Requerían éstos, aunque sin trazar ni conocer el camino
para alcanzar sus propósitos, no la ratificación de las ideas
democráticas y representativas, federalistas y libertarias. Requerían
una transformación del país, aunque en medio de sus
explicables inquietudes no alcanzaban a presentar conclusión
alguna. Creían también entrever un porvenir de México con
disposiciones jurídicas que no saliesen del cerebro de los
colaboradores de Carranza a quienes consideraban abogados del
antiguo régimen; porque atribuían el proyecto de Constitución
a los porfiristas que circundaban al Primer Jefe, pero sobre todo a los licenciados José Natividad Macías y Luis
Manuel Rojas.
Sin embargo, en el fondo de la contrariedad que suscitaba el
proyecto constitucional de Carranza, se advertía la existencia de
una dirección política anticarrancista; y esa dirección no podía
ser otra que la del obregonismo; porque desde la instalación de
la junta previa del Congreso, la juventud revolucionaria congregada
en la asamblea, sentíase inspirada indirectamente por las
irradiaciones de la magnética personalidad del general Alvaro
Obregón.
De esta suerte, Carranza, no obstante hallarse en el pináculo
de su carrera política, resultaba conservador y atrasado frente a
la nueva pléyade y, por lo mismo, el proyecto carrancista de
Constitución parecía detestable.

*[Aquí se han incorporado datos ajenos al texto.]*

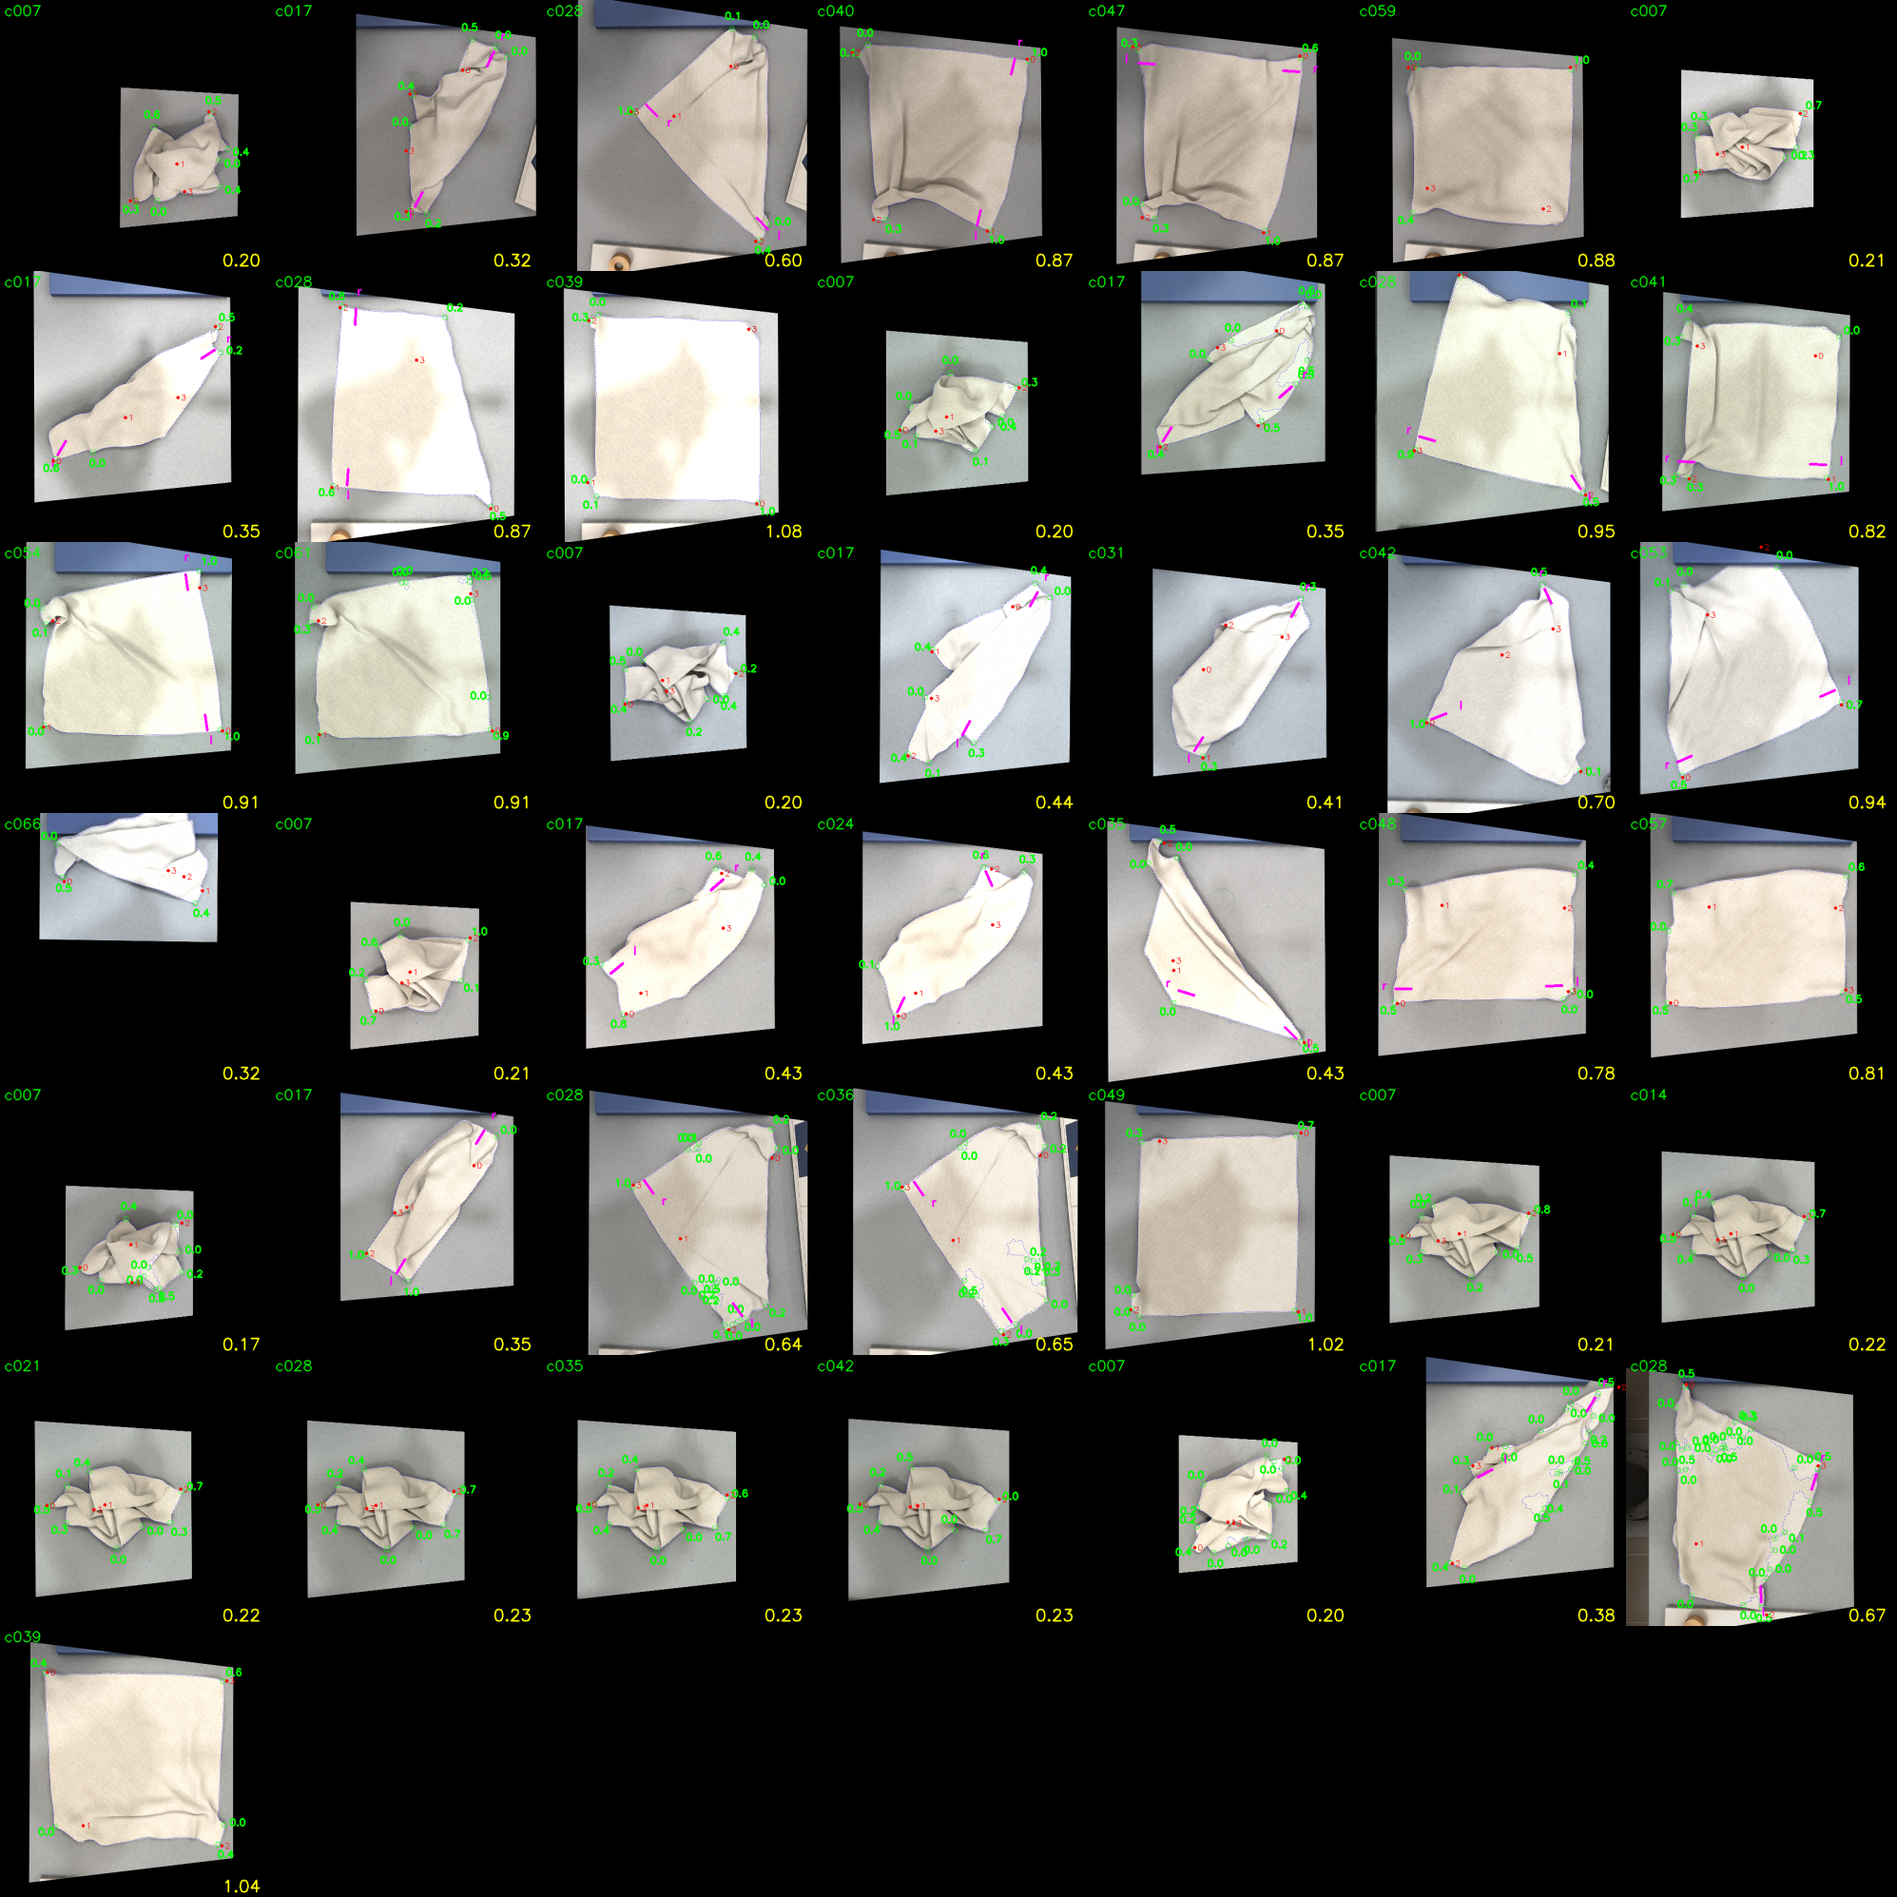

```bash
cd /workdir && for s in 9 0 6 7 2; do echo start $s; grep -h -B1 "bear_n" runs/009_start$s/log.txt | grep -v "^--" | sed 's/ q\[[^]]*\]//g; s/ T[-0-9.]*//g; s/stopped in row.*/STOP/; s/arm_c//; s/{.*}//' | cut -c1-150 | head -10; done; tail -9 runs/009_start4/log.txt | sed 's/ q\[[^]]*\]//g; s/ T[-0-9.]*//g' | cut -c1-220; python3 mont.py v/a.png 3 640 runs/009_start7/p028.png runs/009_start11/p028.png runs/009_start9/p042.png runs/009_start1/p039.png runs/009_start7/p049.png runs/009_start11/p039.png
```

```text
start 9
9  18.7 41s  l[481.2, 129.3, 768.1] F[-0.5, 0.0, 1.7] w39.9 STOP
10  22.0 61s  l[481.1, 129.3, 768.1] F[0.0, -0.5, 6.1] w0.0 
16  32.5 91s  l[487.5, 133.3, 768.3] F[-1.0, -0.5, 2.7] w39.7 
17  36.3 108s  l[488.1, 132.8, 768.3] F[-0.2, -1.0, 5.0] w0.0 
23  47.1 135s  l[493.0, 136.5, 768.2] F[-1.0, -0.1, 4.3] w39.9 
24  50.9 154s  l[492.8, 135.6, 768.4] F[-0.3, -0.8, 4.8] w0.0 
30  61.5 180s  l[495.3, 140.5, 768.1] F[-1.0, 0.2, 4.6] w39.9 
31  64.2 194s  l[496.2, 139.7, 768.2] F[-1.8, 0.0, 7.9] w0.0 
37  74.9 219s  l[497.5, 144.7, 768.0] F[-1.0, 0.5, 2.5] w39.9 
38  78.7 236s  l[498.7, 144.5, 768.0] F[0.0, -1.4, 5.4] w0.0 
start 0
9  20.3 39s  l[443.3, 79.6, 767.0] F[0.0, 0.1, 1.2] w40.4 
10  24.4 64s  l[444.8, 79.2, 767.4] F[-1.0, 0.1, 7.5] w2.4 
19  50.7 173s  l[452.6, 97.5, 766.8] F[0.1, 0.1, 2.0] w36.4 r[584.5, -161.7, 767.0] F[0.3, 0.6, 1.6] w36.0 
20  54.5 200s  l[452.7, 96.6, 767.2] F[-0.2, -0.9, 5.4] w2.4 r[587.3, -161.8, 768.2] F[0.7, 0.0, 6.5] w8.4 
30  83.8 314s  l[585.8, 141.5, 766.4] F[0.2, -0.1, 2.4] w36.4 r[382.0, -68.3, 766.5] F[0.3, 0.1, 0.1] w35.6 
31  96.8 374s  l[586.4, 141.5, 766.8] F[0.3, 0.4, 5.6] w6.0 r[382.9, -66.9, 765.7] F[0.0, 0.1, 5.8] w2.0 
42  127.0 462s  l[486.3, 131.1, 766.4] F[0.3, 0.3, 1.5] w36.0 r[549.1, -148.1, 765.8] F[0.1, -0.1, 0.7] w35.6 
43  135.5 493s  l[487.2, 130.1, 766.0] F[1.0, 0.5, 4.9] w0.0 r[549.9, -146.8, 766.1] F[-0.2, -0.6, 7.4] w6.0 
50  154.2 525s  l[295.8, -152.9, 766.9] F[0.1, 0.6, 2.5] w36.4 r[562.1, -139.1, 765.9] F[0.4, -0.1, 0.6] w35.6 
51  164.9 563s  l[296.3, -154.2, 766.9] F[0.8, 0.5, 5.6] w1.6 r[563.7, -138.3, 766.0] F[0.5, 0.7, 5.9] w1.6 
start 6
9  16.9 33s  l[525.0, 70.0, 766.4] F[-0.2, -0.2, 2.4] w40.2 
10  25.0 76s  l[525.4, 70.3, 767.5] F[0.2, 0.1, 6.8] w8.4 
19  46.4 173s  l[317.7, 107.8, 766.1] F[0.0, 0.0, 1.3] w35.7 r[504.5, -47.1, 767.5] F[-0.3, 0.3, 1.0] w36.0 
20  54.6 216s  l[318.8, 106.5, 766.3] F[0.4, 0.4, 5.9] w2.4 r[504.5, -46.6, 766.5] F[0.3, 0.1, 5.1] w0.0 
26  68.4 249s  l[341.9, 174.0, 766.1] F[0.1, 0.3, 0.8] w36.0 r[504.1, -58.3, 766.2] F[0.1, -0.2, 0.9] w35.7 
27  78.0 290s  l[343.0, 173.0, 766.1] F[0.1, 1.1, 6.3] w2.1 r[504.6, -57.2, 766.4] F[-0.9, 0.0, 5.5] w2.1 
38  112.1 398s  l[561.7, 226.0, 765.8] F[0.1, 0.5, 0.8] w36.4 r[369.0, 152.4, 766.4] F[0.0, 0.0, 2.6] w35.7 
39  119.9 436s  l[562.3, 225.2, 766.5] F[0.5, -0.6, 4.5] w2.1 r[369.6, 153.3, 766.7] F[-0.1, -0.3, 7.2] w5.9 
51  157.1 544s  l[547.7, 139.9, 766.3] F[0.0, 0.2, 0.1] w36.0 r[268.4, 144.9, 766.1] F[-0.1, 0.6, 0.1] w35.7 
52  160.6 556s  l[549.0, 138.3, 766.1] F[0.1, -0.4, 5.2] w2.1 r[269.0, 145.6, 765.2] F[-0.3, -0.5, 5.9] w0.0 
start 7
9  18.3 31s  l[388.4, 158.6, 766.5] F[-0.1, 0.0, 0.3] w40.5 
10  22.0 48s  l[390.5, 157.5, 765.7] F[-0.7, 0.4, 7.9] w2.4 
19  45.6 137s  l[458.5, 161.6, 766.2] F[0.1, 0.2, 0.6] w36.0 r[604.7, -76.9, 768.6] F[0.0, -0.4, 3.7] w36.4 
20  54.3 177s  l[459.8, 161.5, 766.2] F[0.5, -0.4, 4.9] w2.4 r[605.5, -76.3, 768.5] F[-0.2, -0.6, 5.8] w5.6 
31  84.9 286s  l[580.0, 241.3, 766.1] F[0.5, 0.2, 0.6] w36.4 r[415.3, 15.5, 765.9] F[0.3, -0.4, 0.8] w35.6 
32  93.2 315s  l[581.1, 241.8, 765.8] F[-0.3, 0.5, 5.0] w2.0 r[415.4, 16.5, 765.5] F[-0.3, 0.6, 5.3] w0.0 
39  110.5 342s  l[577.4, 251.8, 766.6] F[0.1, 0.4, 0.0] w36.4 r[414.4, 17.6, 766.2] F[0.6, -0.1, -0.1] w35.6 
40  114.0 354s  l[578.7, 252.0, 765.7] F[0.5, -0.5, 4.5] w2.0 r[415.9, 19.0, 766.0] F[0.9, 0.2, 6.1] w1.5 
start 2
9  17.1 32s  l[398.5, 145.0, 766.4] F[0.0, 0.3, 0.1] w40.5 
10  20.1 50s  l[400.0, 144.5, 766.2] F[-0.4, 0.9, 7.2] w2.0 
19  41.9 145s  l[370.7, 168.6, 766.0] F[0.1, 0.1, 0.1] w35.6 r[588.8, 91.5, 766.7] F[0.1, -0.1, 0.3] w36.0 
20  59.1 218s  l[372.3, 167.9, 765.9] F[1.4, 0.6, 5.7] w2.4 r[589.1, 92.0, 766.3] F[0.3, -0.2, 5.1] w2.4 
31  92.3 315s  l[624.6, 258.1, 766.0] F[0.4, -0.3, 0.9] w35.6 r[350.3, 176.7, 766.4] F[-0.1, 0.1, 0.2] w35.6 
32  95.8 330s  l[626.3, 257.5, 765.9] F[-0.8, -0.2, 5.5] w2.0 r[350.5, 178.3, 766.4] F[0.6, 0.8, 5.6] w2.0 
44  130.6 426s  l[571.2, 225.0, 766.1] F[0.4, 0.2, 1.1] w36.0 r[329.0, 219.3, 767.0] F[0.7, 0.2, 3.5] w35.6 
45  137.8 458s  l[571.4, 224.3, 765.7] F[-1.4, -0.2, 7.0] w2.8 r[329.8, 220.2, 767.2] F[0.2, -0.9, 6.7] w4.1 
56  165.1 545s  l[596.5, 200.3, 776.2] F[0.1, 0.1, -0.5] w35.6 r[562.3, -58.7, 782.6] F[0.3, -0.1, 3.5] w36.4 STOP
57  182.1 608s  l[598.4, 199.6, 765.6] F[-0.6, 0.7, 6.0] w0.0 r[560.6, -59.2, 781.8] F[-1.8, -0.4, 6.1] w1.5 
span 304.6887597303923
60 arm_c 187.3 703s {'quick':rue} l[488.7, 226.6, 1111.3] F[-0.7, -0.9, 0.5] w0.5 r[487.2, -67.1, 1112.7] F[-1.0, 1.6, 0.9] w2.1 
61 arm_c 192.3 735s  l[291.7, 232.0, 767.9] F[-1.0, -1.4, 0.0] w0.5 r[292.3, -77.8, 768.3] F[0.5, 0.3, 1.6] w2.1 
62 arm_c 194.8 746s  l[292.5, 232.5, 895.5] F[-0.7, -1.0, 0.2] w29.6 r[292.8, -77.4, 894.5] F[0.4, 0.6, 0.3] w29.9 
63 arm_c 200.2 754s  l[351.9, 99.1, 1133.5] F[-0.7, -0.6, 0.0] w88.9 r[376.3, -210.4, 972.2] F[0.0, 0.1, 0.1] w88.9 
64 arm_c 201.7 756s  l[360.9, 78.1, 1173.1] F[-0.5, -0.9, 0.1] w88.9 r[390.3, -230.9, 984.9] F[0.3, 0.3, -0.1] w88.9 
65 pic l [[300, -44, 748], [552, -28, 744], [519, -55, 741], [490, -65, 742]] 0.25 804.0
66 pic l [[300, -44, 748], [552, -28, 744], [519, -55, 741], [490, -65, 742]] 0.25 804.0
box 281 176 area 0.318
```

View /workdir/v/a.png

El Congreso, pues, más que la
manifestación legislativa y jurídica de la Revolución, podía estar
considerado como el preliminar de un nuevo acontecer mexicano.

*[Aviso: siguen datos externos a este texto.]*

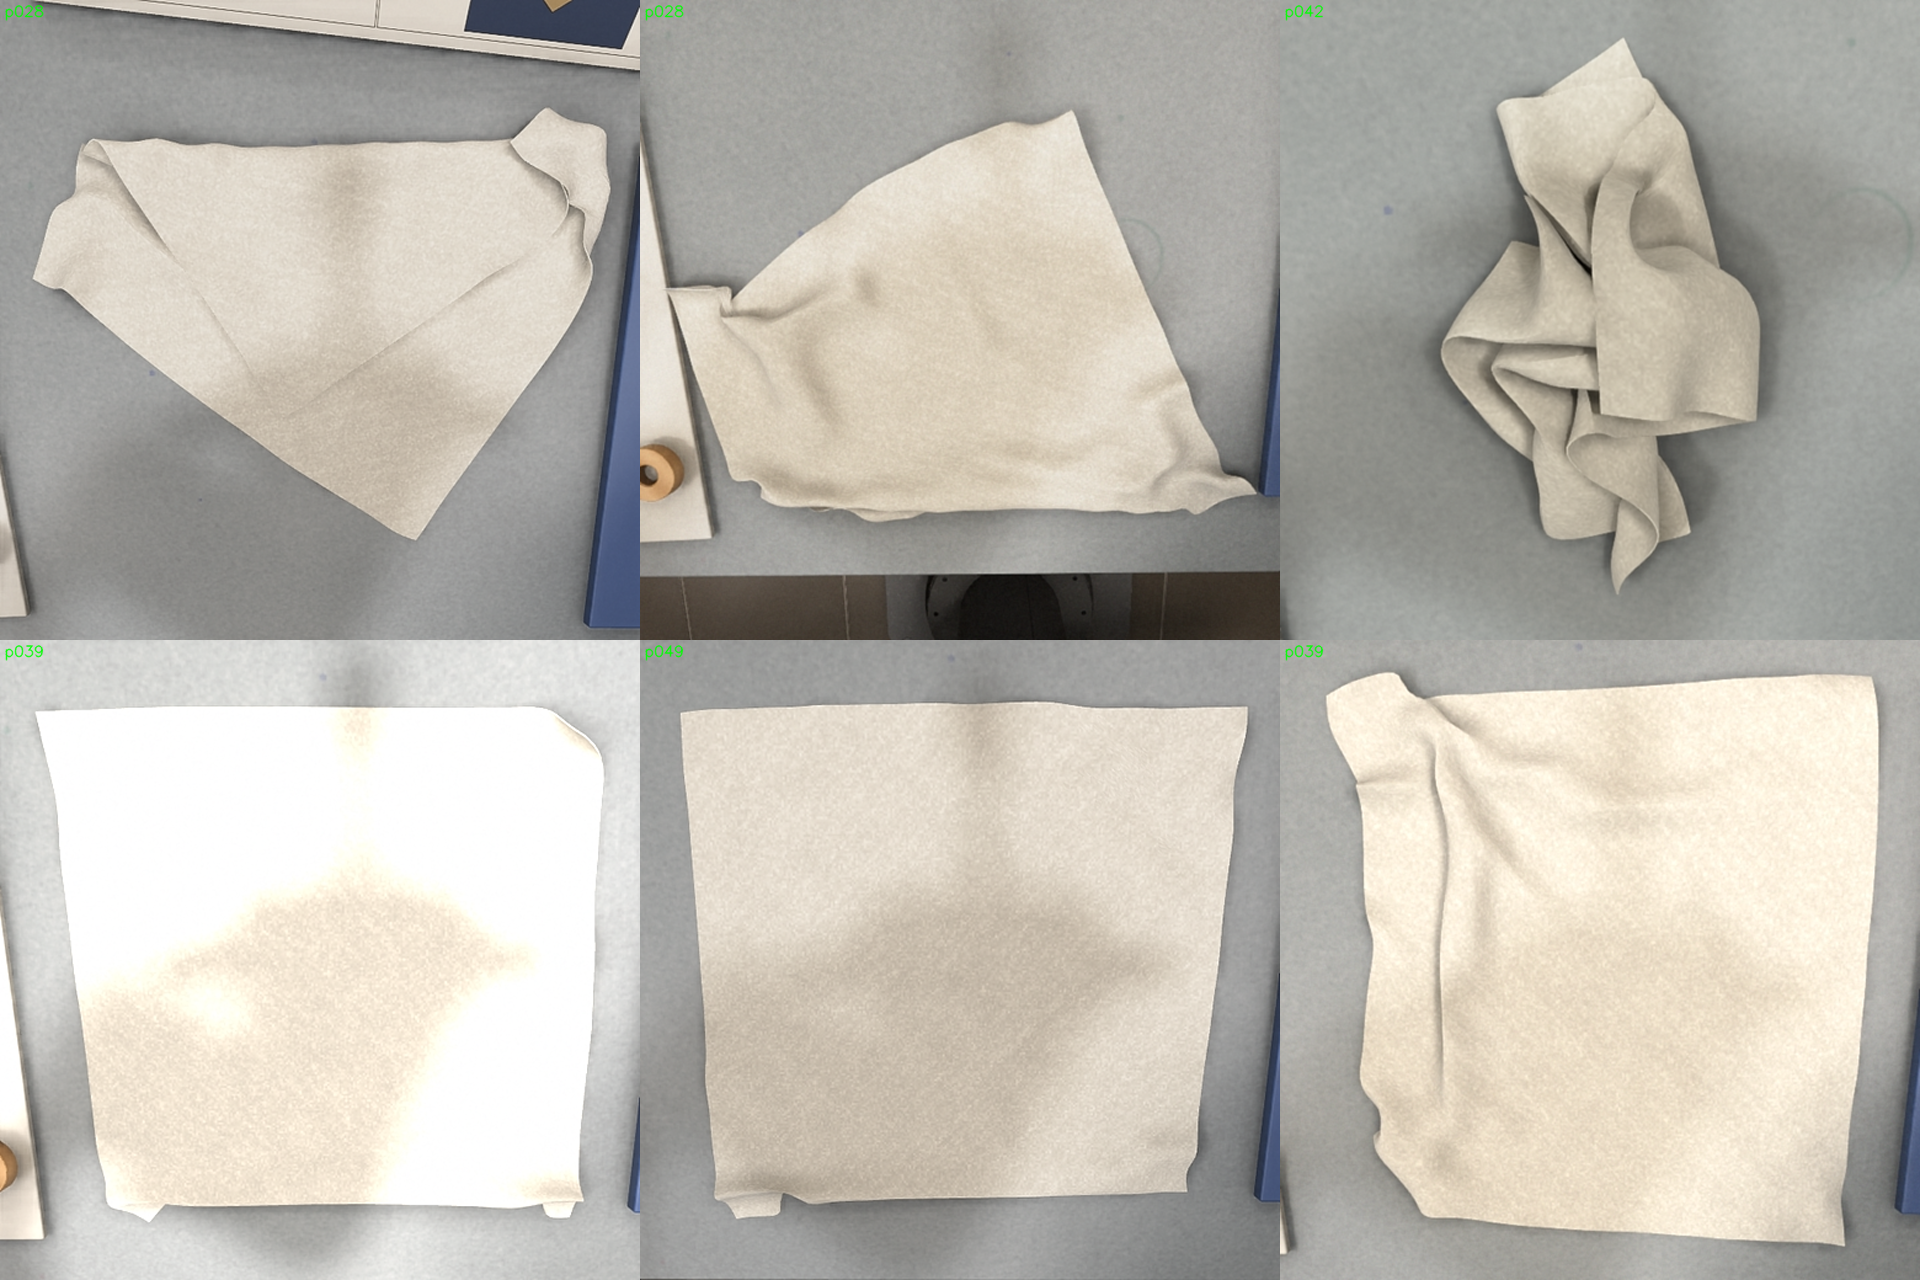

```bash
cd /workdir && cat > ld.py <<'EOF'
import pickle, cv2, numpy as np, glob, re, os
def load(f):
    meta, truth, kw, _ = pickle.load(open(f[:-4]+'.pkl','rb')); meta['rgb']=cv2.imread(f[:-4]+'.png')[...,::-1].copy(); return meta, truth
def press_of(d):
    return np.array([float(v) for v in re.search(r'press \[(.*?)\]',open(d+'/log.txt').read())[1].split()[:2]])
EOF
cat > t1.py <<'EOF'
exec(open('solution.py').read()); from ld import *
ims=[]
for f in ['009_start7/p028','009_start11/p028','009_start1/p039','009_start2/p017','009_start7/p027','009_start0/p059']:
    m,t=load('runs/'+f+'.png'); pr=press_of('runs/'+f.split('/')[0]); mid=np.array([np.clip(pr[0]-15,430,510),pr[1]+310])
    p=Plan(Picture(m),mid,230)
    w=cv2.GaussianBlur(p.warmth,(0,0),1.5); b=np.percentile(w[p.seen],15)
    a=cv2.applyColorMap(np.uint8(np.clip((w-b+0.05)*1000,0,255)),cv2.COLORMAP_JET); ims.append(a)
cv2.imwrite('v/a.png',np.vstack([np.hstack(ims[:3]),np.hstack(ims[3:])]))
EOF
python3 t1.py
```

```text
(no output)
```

A pesar de ello, no era de negarse que Carranza presentaba
un proyecto de Constitución equilibrado, de ambiciones iluminativas
y provisto de las libertades factibles para el progreso de
una política democrática de México.
Por de pronto, no era posible creer en una derrota no tanto
de Carranza, cuanto del carransismo. Sin embargo, el fenómeno
estaba por hacerse público. La oposición al proyecto de Constitución, significaba oposición a Carranza, puesto que, sin manifestaciones
externas ni intencionalidad política, desde la
expedición de la convocatoria a elecciones nacionales, se habían
preparado al caso los amigos de Carranza y los simpatizadores
de Obregón, de manera que al ser instalada la asamblea, una
minoría de los diputados era la que respondía al carrancismo,
mientras la mayoría era obregonista sin declaración expresa.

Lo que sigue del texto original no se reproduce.